And then, the next day they took me and put me in room number 3 where I found some other prisoners. They were prisoners who had committed some other acts, nothing political. One of them was there for a political act, Naxhije Hajrullahu. She was from the Municipality of Vitia, she now lives and works in France. The Prison of Mitrovica was maybe one of the most horrible prisons to ever exist and I don’t think there will ever exist another one like it.

The room was, there was no way it could be worse. There was some kind of plastic bucket for us to use for our needs. The windows were very small, and you couldn’t even reach them. And then, those sheets were terrible, old. The blankets were so old that a person could only see them in movies. If the guard came in, the rules were that we had to put our hands behind [our back], to lower our head and to not look her in the eyes.

They took us to the bathroom once a day, to take care of our needs. And then, they took us to the yard which was circular, we circled it around. They would leave us there, five minutes, ten minutes max. You couldn’t keep your head up because they would punish you or beat you up. We had to talk to each other in a lower voice, you would wake up at 5:00 in the morning and you couldn’t sit on the beds because those were the rules. The food was of very poor quality. But we had a goal and we overcame that too.

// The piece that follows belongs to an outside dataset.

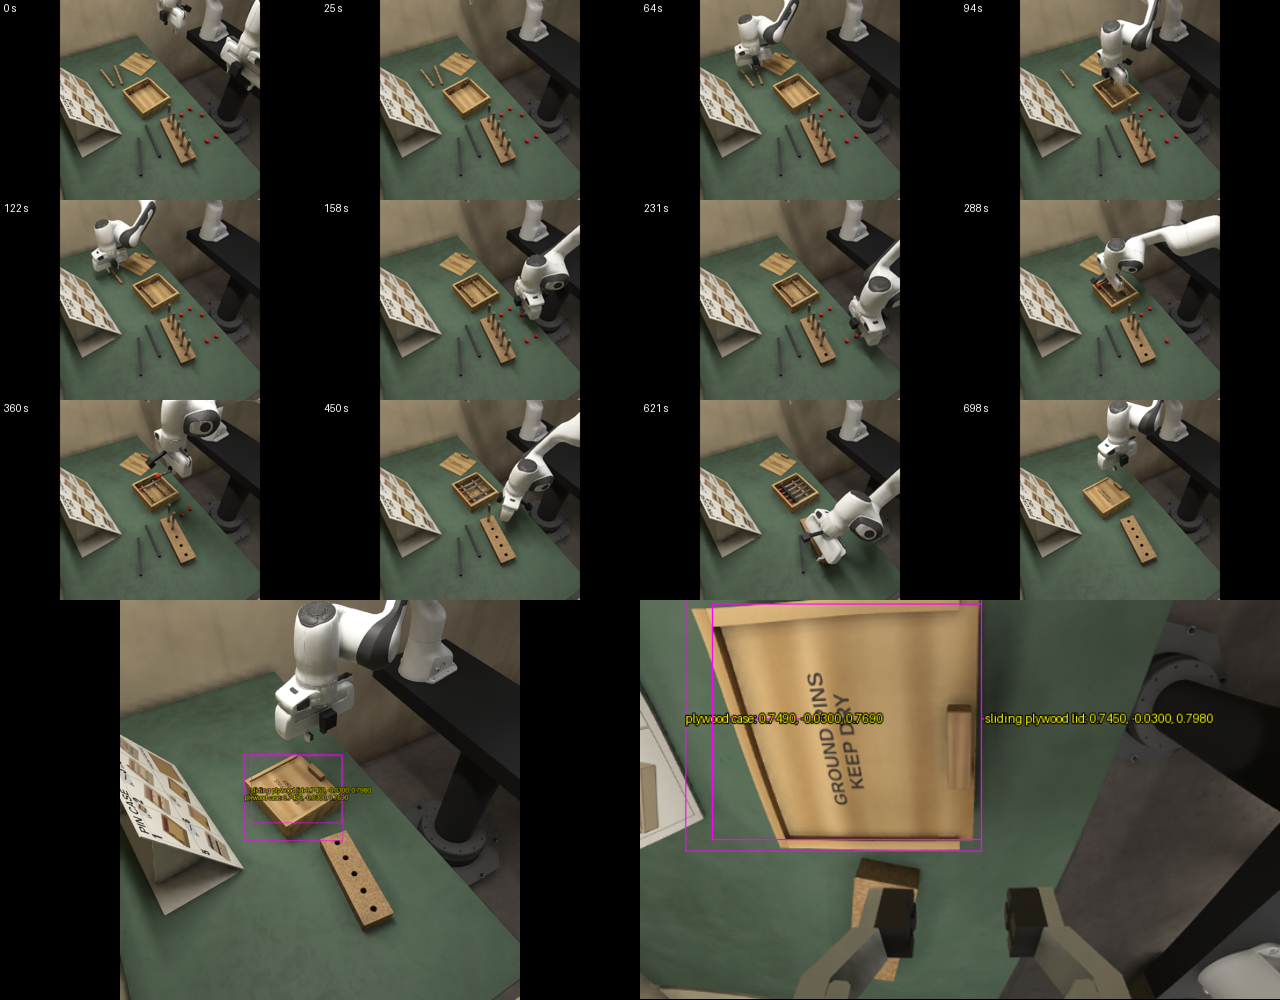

There were cases when the guards weren’t there, women would come out of a pavilion, we knew that there were three other cells there. We would communicate with each other, we would make those signs, there was a knock which was a sign of the prisoners. We would knock and then begin. Each of us gave a pseudonym to each other. They gave me the pseudonym ‘Besa’. When they called me in the room I would talk to them, they would talk to me. But when the guards came, we would separate because that door, the last cell that could hear that tik tak {onomatopoeia} of the guard, so the heel sound, would immediately let us know and we would stop.

I had a moment to share with you about how the guard caught me talking to someone, from the other cells. She pretended she got out, but she didn’t. But the guard, Emine, was one of the guards who treated us the best, she was on that shift. But the other shift, there was Fevzije. She was one of the most horrible guards somebody could describe. One of the most horrible personalities. Emine was there and she [Fevzije] came and heard me talking to my friend from the other cell.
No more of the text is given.